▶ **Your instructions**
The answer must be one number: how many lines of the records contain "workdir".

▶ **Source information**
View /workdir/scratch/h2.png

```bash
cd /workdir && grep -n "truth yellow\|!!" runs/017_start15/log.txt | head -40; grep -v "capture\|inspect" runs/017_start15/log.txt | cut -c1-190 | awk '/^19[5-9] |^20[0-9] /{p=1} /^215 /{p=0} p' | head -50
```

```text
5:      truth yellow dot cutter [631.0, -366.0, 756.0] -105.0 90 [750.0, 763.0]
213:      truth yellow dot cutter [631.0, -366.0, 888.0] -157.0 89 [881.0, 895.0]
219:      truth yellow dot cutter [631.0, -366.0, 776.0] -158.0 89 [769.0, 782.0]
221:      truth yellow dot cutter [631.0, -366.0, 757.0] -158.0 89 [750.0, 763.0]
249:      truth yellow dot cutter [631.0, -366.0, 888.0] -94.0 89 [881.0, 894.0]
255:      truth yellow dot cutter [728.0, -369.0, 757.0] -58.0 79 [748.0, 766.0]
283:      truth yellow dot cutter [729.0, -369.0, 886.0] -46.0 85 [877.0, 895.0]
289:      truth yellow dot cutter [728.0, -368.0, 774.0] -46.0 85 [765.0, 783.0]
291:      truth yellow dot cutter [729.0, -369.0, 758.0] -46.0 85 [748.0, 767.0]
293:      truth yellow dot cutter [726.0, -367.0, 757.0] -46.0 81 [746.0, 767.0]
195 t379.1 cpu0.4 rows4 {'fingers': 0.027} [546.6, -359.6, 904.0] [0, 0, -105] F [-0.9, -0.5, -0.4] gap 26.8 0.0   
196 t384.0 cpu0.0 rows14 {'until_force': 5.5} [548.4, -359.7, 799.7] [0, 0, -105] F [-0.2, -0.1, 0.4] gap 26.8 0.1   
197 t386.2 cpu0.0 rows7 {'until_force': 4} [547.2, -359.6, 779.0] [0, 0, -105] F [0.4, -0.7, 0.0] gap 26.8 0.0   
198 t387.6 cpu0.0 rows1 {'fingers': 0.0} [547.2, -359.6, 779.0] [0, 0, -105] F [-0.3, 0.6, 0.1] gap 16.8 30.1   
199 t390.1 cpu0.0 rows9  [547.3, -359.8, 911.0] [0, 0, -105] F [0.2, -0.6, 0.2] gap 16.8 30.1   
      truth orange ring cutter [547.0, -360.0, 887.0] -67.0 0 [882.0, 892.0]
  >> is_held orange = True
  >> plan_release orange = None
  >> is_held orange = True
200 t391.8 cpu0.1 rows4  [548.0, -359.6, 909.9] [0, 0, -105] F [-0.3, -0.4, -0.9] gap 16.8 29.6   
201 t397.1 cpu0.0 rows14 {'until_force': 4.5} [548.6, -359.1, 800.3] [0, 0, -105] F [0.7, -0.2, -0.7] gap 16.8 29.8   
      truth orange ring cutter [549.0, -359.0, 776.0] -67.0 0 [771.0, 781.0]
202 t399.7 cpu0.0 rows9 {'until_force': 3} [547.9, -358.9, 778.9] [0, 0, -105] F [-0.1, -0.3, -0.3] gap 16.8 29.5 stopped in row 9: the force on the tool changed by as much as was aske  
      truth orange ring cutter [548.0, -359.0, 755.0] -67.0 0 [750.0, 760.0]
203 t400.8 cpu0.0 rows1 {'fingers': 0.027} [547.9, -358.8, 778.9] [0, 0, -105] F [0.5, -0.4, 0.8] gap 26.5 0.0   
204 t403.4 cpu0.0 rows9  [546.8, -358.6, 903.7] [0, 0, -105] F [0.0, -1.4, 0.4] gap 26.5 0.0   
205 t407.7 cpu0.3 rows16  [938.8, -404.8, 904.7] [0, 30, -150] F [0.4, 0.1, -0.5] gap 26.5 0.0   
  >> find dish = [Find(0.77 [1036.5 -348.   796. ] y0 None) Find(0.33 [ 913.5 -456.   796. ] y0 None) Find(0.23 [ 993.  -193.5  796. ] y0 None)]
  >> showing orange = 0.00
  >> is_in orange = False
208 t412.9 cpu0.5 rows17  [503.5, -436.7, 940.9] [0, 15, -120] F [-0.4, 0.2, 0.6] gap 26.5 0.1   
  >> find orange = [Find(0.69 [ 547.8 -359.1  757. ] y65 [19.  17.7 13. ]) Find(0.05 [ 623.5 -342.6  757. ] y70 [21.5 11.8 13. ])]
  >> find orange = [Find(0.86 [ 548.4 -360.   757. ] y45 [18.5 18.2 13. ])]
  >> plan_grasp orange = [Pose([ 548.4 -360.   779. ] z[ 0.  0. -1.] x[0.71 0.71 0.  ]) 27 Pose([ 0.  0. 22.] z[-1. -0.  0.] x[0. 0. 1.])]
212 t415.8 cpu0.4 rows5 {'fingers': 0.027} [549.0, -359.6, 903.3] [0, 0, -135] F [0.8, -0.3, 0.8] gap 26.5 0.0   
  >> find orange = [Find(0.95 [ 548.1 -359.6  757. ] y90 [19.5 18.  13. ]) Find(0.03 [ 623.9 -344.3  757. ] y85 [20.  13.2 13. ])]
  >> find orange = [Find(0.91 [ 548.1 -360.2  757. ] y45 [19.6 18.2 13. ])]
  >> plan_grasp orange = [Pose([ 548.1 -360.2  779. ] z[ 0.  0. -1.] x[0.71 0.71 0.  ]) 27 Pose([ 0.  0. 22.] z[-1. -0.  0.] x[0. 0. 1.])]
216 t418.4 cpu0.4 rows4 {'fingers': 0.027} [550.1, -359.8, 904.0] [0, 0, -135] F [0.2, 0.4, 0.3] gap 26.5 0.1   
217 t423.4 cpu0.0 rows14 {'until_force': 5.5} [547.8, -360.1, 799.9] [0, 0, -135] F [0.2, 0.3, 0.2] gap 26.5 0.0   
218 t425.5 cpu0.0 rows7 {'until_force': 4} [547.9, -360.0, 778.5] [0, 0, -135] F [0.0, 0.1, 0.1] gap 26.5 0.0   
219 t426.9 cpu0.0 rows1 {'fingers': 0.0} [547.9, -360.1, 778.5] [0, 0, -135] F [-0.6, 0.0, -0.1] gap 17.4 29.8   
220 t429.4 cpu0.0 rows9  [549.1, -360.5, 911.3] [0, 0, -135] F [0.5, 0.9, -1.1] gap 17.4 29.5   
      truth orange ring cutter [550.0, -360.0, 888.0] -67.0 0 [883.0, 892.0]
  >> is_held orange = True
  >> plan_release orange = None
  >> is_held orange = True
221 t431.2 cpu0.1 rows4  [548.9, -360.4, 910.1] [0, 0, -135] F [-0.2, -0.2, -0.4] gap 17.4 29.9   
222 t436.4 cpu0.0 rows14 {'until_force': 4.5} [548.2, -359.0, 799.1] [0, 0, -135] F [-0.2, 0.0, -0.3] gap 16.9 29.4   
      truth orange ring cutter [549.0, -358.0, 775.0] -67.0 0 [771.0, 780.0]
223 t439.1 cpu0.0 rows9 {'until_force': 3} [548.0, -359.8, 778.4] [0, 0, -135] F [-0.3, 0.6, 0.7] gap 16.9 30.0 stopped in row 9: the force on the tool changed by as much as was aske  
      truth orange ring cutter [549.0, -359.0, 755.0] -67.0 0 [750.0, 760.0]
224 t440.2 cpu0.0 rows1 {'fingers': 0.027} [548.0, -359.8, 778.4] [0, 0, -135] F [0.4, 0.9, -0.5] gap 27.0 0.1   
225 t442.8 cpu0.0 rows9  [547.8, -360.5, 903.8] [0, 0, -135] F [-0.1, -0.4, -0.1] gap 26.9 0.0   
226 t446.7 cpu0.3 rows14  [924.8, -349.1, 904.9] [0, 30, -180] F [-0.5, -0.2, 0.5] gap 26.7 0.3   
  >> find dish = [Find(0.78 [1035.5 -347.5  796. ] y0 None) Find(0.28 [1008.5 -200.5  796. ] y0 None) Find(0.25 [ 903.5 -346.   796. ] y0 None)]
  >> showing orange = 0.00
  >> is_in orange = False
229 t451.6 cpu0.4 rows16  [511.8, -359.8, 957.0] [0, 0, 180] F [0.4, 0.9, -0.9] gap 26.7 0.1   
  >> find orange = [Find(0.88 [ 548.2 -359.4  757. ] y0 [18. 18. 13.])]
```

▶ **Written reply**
2